Exatamente buscando essa formação integrada, generalista, humanista, crítica e reflexiva, as DCNs da Medicina Veterinária preconizam que ocurso deverá se alicerçar em atividades práticas com a indispensável presença de animais para o desenvolvimento de competências e habilidades, focando tanto a cadeia produtiva do agronegócio como a medicina veterinária de animais, requerendo, para tal, uma casuística adequada, incluídas também no estágio supervisionado. O curso deve assegurar, também, a formação de profissional em suas áreas de atuação: saúde animal, saúde pública e saúde ambiental; clínica veterinária; medicina veterinária preventiva; inspeção e tecnologia de produtos de origem animal; zootecnia, produção e reprodução animal, áreas essas que demandam, de forma imprescindível, atividades práticas.
Outro ponto extremamente relevante e incompatível com modelos a distância ou semipresencial, é que a formação do Médico Veterinário incluirá, como etapa integrante da graduação, estágio curricular obrigatório de formação em serviço, em regime intensivo e exclusivo, nos dois últimos semestres do curso, sendo que 50% da carga horária deverá ser desenvolvida em serviços próprios da Instituição de Educação Superior (IES). Importante reforçar que a carga horária teórica não poderá exceder 10% (dez por cento) da carga horária destinada a cada área de estágio, nesses dois últimos semestres.

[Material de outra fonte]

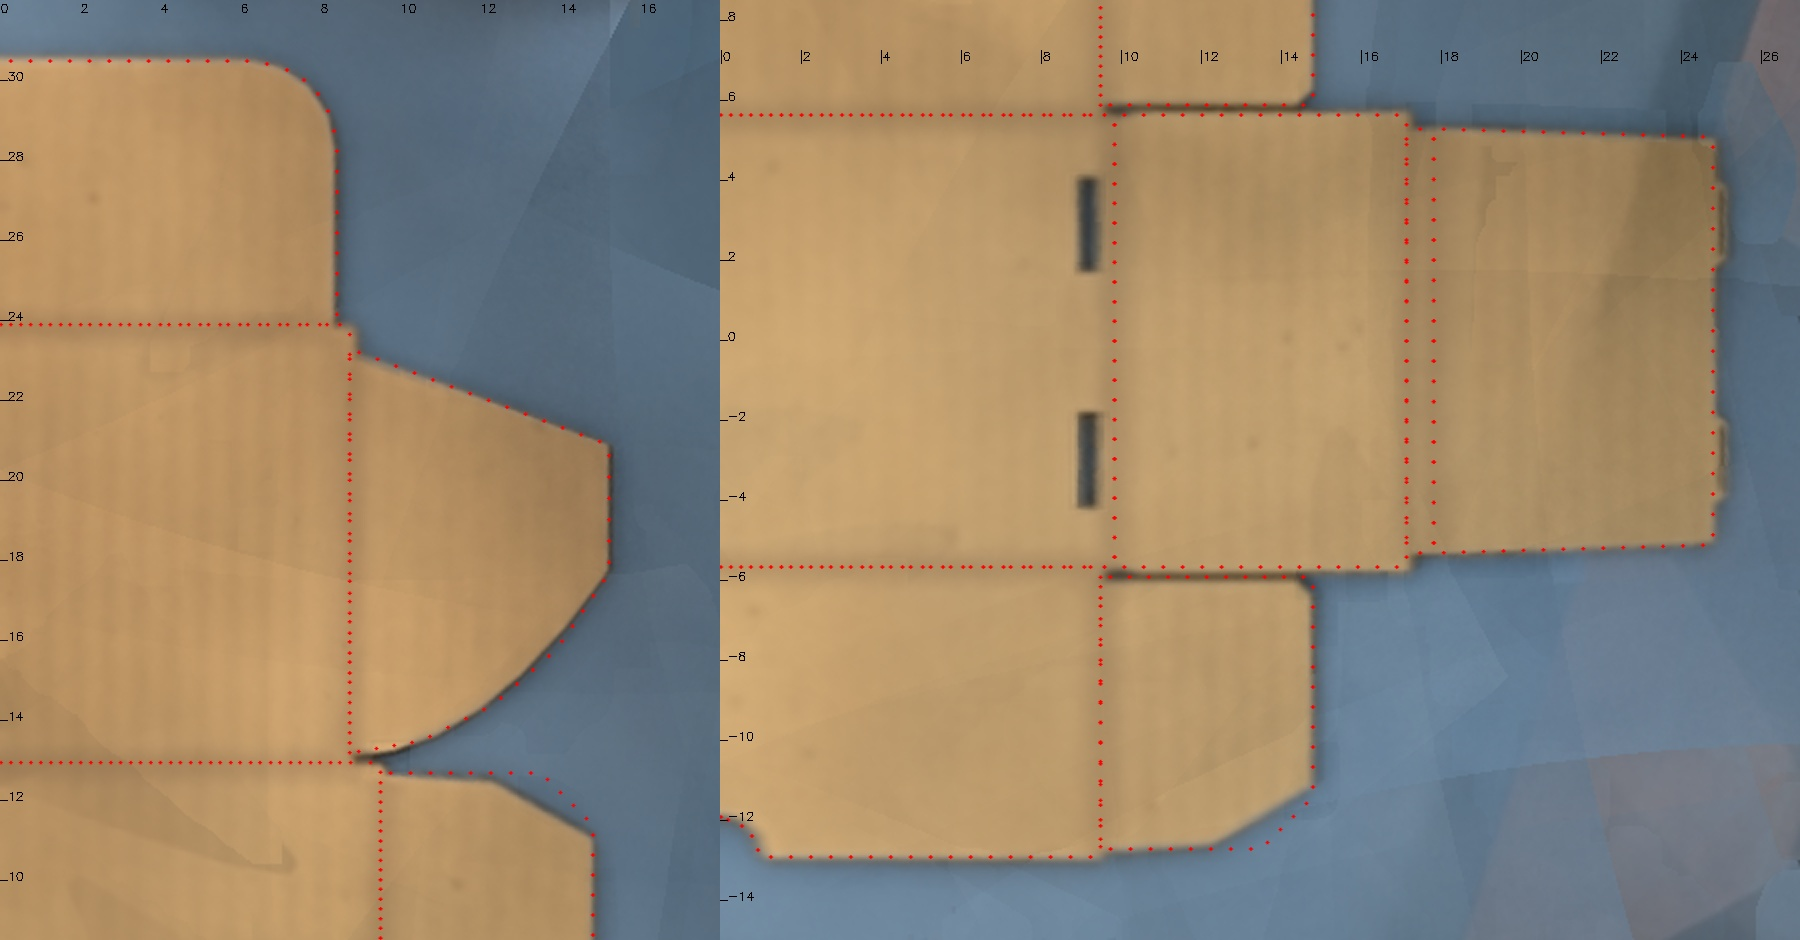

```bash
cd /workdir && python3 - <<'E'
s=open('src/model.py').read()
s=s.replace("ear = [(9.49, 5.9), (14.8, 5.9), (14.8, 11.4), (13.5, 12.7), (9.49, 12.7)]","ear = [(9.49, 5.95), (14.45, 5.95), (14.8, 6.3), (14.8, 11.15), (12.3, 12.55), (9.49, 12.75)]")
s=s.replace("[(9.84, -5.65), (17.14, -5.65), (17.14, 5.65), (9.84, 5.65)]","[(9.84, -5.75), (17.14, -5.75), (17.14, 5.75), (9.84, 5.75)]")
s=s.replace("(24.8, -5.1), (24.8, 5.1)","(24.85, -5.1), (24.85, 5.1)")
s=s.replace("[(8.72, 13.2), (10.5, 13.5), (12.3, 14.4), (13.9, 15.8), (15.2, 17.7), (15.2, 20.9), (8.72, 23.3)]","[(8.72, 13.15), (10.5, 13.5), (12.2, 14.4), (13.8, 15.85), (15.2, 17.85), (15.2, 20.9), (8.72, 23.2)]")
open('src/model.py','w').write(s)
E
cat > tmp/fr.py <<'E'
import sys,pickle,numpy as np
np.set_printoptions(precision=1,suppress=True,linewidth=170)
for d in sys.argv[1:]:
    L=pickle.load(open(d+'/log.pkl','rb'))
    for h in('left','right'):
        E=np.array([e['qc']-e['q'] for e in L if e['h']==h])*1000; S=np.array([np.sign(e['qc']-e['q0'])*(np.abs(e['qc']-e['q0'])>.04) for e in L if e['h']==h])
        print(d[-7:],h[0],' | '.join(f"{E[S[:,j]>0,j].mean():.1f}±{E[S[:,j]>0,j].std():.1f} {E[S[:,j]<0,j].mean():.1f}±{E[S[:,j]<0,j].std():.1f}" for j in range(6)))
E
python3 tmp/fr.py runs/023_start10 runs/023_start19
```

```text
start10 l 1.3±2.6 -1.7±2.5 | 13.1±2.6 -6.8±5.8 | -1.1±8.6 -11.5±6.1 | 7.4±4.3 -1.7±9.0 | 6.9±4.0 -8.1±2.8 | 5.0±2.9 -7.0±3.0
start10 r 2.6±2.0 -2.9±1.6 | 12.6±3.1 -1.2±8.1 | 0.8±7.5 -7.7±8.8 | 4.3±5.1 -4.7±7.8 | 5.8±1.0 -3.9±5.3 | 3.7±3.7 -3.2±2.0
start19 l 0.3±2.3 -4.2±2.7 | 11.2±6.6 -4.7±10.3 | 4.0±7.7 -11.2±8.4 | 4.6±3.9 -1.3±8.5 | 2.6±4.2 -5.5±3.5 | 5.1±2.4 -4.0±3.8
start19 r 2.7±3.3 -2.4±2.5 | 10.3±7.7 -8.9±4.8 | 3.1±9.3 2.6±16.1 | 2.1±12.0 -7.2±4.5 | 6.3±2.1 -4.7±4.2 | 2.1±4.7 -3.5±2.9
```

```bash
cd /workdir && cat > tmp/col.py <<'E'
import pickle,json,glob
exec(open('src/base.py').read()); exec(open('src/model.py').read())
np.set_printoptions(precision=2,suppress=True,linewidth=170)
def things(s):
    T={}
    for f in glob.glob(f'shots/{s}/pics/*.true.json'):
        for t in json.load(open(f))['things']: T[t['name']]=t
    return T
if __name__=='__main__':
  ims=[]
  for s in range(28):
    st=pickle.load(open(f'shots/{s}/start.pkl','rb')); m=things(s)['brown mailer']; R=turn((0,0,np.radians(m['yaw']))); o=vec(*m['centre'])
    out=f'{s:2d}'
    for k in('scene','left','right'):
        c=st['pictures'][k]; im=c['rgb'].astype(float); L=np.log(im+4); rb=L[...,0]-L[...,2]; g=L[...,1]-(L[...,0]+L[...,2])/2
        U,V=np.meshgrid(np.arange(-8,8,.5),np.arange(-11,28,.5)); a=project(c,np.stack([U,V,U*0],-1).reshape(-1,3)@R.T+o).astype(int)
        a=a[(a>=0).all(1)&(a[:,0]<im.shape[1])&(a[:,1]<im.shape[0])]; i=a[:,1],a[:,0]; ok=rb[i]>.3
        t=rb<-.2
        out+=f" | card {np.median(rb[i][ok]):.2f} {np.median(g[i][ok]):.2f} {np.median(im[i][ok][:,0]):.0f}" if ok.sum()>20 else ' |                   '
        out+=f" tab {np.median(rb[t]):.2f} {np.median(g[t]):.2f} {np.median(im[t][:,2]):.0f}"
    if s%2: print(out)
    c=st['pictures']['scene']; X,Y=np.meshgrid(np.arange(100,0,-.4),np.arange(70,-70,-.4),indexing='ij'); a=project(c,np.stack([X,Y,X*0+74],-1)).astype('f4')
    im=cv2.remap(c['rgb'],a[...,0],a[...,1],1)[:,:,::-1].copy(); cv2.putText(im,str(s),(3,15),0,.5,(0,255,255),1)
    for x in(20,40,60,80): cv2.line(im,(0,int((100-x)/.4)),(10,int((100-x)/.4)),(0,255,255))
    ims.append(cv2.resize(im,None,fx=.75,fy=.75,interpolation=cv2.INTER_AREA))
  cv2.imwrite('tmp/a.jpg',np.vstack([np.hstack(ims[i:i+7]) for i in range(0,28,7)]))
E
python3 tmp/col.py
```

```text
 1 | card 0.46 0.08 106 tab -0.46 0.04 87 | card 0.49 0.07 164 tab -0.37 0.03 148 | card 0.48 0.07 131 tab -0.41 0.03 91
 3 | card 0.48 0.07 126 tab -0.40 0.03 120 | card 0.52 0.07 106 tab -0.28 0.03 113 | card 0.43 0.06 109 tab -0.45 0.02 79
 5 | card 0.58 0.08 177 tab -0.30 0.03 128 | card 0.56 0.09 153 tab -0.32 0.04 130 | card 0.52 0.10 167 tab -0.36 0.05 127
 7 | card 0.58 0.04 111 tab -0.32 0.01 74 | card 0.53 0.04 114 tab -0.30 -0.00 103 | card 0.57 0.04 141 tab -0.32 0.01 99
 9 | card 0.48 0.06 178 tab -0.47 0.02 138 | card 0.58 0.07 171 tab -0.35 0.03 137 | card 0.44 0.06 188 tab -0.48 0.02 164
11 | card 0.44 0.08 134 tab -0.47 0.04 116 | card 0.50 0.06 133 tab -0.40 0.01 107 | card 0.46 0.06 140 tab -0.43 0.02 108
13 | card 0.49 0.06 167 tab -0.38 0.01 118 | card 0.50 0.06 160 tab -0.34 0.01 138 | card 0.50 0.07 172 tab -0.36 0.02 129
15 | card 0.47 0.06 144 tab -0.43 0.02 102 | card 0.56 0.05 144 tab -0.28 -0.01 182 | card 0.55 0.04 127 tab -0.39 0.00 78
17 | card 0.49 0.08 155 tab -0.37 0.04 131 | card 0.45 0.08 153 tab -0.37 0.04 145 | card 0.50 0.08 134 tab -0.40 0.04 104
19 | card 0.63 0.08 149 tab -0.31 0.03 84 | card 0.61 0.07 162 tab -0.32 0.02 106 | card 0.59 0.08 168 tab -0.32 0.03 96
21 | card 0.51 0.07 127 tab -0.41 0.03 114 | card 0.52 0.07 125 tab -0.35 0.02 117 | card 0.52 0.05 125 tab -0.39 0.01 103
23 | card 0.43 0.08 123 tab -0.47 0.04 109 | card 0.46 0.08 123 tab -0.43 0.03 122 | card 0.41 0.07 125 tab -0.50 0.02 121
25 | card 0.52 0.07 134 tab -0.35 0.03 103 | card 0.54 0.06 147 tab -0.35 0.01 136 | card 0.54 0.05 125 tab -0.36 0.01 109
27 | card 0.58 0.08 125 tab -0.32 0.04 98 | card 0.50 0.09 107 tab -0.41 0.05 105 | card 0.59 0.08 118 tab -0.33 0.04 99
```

Não menos importante temos a indicação de que a formação deve ser calcada no desenvolvimento de habilidades e competências, que vão muito além do conhecimento técnico. Essa prática pedagógica depende de aplicação de metodologias ativas, do acompanhamento contínuo de atendimentos ambulatoriais e laboratoriais, de atividades de produção de animais, do desenvolvimento de ações de extensão, de atividades de pesquisa e de desenvolvimento tecnológico, práticas essas só possíveis de serem realizadas na presencialidade.
Feitas essas considerações parte-se para a análise dos dois documentos publicados hoje.
Considerando o Decreto nº 12.456, de 19 de maio de 2025, dois artigos específicos indicam claramente que a Medicina Veterinária, calcada nas DCNs em vigor, só pode ser ofertada no modelo presencial.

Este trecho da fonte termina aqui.